I pulled my hand back, feeling like a complete moron, but her tranquil expression didn't waver.
"I'm sorry!" I said. "What I meant to say was... love me." What the hell? My face flamed so hot I could almost feel steam escaping from my tear ducts.
She laughed, a sound like doves taking flight; no, like bells tumbling haphazardly onto satin sheets; no, like the sound sunlight would make if it made a sound while shining on a sleeping kitten.
"It's all right," Femi said. "You're new; I guess no one told you about the curse. Take one of these. It'll fade in a few minutes."
"What curse?" I asked her, dry-swallowing the pill she handed me. I thought I could taste the salt of her palm on it, and I shuddered. Suddenly thirsty, I stared at the hollow of her throat: a little cup of caramel cappuccino I desperately needed to sip.
"I tried an ancient Egyptian love spell and cursed myself instead. That stuff really isn't for amateurs."
"What happened?"
"Now everyone who meets me is immediately infatuated, and I do mean everyone. Eighty-year-old women. Three-year-old boys. Gay celebrities. And then it wears off and they never talk to me again."
No, I wanted to tell her. This is real. After thirty-five wretched years I've finally found you, and I will love you until the day I die. But all I could do was stare, hypnotized, at the way her lips shaped the word "celebrities."
"What's your name?" she asked. Her voice was gentle, her compassion humbling.
I opened my mouth, but it seemed ridiculous to answer. She was being polite.

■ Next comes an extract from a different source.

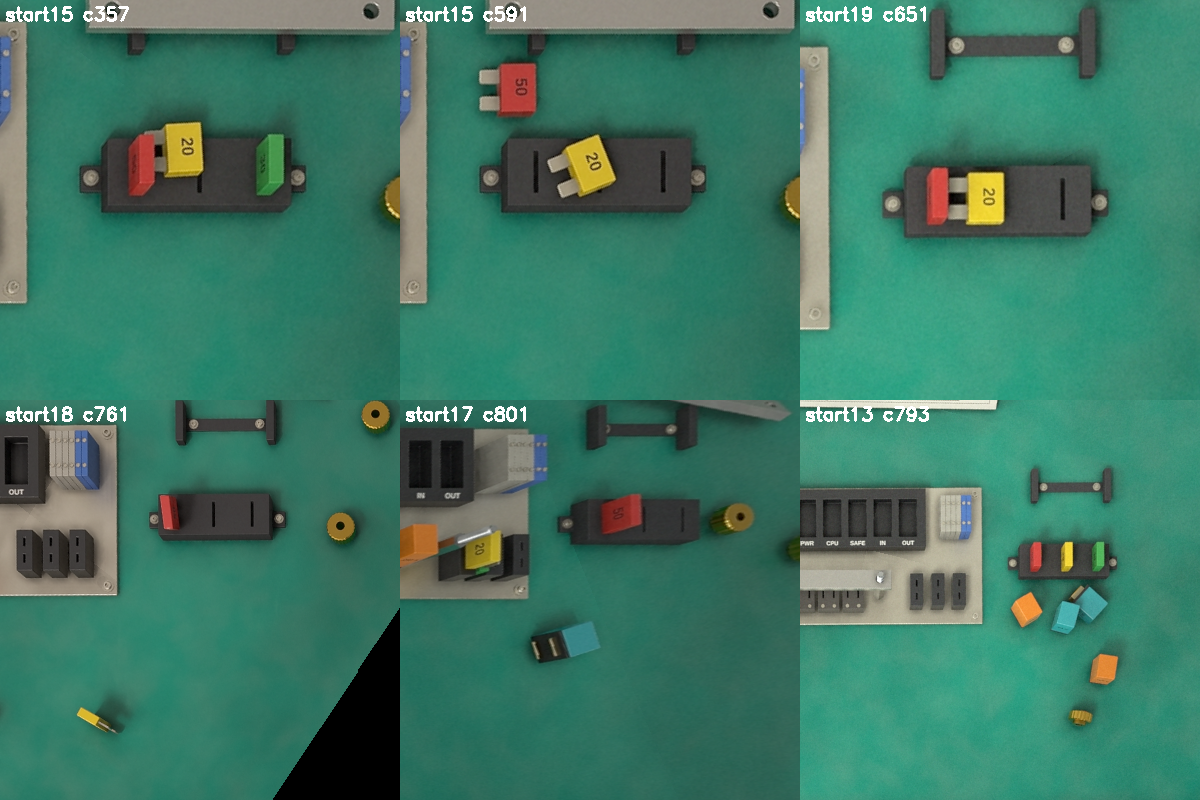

She couldn't possibly want to know. "Do you like movies?" I asked.
"Sure."
Elation flooded me. "I knew it! So do I. No one understands me. Your hair smells like happiness. Please touch me. How is it that we managed to find each other? Let's go somewhere... a movie! And sit in the back. I'll die if you say no."
Her sudden melancholy was as dark and bitter as baking chocolate, and it tore something in my chest that I feared would never stop bleeding. Oh God, I had hurt her somehow. I'd ruined everything. As I exhaled, I wondered if there was any point in taking another breath.
"All right," she said, with eyes like a thousand Puccini operas. "We can go to a movie. But let's talk for a few minutes first."
"You want to talk to me? But I'm... and you... you're the reason for music. Kiss me. You prove Paradise." My words kept slamming into each other and getting jammed against my teeth. "What was that pill you gave me? It tasted like tragedy."
"Just an aspirin. No idea why it works, tried it at random once. I suppose magic can't stand up to science, or something."
"That's so true. I need to write that down. Do you have a pen? God, I don't even have a pen. I'm such an idiot." I started to sob. She quickly handed me a pen, and I pressed it fervently to my lips. It was warm from her touch--how could it not be?
She made a little choking sound, almost a laugh, but her eyes were wet.
I had no paper, so I wrote her words on my hand. MAGIC CAN'T STAND UP TO SCIENCE OR SOMETHING. My handwriting was terrible, I realized. I looked up at her in mute apology.
And then I guess the aspirin kicked in.
She seemed to recognize the return to sanity in my eyes. I finally saw her, an unremarkable woman in her forties with home-dyed hair and a gray Ann Taylor suit. My adoration rebounded like a hangover, and my loathing was endless. The part in her hair was so crooked I could taste bile.
I should have said something, anything, to fill the awkward silence, but I was too disgusted with the both of us.
"That will fade in a while, too," she said quietly, and turned away to rinse out her empty coffee cup.